James Jones’ Unarmed Black Male: exploring human stories behind the numbers of police brutality

0 comments | 1 shares

Estimated reading time: 5 minutes

unarmed-black-male-screenshot

In 2015, police officers killed 1,146 people in the United States, according to The Counted, the Guardian newspaper’s online project documenting police killings. The vast majority were by gunshot, and one in five victims were unarmed. Of the total number, 193 (16%) were African American males aged between 15-34, despite representing just 2% of the general US population. The rate of police-involved deaths for this group is five times higher than for white men of the same age.

These numbers, though staggering, are no longer surprising. Awareness of the disproportionate killing of African Americans by law enforcement has grown in the US and internationally, ever since the fatal shooting in 2014 of 18-year-old Michael Brown by a white officer in Ferguson, Missouri that started the Black Lives Matter movement of protests and resistance. Stories of police acting too quickly with force flooded the media, with footage filmed on bystanders’ smart phones often corroborating the claims that many victims had been unarmed.

This is the hostile and complex climate into which award-winning British documentary filmmaker James Jones waded when he began to investigate the death of (African American) William Chapman, who was 18 years old when he was shot by (white) police officer Steve Rankin in Portsmouth, Virginia, in April 2015. Over the course six months, Jones interviewed members of Chapman’s family, Rankin’s family and the community, documenting their lives in the lead up to Rankin’s trial in August 2015.

Searing and Forensic

The result of Jones’s research is a feature-length documentary, Unarmed Black Male, which premiered on BBC Two in November 2016. It is a searing and forensic look at one particular case, in an attempt to make sense of a vast phenomenon. Providing only a few facts and numbers, the documentary avoids a narrative, instead letting events and people speak for themselves.

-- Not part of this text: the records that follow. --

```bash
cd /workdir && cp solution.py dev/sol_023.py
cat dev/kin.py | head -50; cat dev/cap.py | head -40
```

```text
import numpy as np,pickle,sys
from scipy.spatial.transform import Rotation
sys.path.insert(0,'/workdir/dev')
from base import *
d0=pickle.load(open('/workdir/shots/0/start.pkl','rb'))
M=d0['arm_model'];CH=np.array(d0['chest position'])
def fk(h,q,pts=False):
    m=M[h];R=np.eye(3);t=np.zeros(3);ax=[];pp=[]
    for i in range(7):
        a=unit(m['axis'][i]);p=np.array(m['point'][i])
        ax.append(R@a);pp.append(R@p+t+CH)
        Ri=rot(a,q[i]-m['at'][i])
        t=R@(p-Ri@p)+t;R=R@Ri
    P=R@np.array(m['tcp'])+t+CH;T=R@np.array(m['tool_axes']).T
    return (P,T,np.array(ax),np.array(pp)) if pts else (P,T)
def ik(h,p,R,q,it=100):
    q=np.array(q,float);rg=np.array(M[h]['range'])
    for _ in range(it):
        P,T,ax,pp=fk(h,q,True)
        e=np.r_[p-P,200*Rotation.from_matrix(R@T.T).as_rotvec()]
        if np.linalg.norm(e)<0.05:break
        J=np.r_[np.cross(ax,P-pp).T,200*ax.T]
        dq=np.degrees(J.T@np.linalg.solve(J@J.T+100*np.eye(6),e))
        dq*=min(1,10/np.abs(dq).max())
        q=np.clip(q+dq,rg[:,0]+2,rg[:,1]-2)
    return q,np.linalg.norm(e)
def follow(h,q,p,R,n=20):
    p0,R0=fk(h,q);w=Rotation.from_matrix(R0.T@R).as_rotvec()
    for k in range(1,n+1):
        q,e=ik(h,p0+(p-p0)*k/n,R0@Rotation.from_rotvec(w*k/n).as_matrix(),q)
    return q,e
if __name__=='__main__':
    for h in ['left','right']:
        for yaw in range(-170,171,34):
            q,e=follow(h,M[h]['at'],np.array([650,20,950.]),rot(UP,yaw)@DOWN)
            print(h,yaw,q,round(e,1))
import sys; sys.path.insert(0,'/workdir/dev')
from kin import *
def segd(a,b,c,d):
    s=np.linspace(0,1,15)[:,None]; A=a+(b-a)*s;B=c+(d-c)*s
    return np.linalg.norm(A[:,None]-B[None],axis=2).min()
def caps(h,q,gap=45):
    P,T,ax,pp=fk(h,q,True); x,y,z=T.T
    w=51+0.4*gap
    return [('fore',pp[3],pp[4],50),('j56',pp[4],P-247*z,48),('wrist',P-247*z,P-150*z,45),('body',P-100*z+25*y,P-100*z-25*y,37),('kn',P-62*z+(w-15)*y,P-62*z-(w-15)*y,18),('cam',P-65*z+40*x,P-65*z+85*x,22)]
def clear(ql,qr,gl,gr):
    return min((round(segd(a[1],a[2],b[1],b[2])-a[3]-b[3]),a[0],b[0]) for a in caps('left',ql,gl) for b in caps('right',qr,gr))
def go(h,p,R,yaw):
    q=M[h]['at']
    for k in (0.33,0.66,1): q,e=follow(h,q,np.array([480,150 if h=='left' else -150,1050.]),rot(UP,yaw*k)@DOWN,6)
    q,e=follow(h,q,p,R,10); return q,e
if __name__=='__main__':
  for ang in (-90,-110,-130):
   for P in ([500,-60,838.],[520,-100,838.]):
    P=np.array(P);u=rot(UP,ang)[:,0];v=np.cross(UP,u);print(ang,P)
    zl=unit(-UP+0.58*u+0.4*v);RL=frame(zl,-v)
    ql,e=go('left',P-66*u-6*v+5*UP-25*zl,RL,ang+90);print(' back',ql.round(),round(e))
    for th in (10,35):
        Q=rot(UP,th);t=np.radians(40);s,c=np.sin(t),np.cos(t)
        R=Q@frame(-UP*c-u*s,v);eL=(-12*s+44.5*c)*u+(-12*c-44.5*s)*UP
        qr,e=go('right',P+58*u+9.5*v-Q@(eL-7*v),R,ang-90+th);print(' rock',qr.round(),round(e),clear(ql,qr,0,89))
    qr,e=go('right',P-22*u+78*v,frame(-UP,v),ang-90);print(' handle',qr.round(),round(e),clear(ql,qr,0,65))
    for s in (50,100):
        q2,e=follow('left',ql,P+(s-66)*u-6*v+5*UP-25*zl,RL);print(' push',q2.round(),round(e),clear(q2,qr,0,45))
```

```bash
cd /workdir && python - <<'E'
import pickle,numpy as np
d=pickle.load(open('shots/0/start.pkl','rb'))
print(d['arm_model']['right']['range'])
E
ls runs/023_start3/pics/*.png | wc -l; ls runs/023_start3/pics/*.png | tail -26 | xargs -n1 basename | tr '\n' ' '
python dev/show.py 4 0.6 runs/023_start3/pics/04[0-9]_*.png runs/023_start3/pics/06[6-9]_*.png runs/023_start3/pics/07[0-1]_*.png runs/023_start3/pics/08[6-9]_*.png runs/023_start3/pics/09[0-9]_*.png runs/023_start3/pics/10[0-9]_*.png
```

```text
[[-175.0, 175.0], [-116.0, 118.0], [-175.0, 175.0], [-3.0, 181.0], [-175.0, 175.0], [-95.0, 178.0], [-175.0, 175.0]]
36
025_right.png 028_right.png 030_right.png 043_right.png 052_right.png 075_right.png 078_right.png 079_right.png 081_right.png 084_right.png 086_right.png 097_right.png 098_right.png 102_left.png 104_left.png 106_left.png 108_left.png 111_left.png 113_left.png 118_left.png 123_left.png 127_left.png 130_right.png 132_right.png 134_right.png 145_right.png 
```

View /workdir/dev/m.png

“In a way, showing the human side of the problem [only] increases the sense of divide,” Jones said during his recent public lecture at LSE’s Polis think tank. Because communities in the South are still often segregated along racial lines, Jones and his producer spent weeks gaining the trust of Chapman’s mother and those around her – “as a white, middle-class British journalist, you immediately stand out” – but the family soon saw him as an ally in their fight for justice.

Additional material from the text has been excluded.